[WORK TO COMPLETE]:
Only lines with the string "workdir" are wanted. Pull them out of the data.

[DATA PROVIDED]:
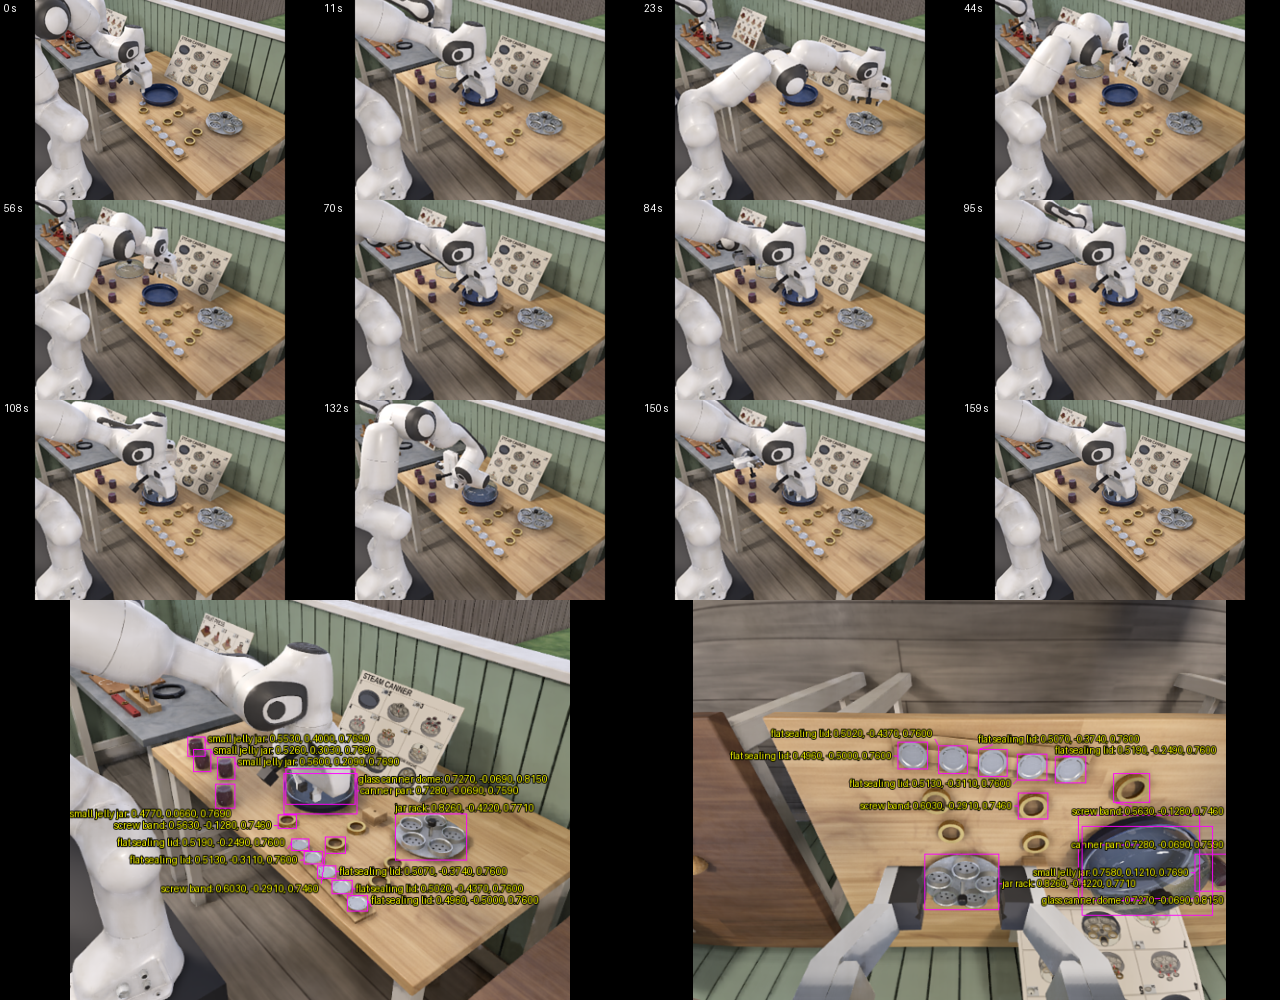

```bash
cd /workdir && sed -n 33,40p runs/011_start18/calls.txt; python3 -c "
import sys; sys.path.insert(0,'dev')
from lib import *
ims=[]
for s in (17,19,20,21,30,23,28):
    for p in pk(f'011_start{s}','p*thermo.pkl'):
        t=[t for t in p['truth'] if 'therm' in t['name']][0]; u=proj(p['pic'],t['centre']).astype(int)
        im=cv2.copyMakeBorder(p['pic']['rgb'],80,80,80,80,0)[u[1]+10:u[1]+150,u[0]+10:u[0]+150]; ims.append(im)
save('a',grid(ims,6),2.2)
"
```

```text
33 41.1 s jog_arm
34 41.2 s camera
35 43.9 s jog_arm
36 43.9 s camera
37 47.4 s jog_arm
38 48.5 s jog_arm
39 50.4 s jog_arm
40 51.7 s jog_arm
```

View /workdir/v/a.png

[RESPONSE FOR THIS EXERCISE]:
cd /workdir && sed -n 33,40p runs/011_start18/calls.txt; python3 -c "
View /workdir/v/a.png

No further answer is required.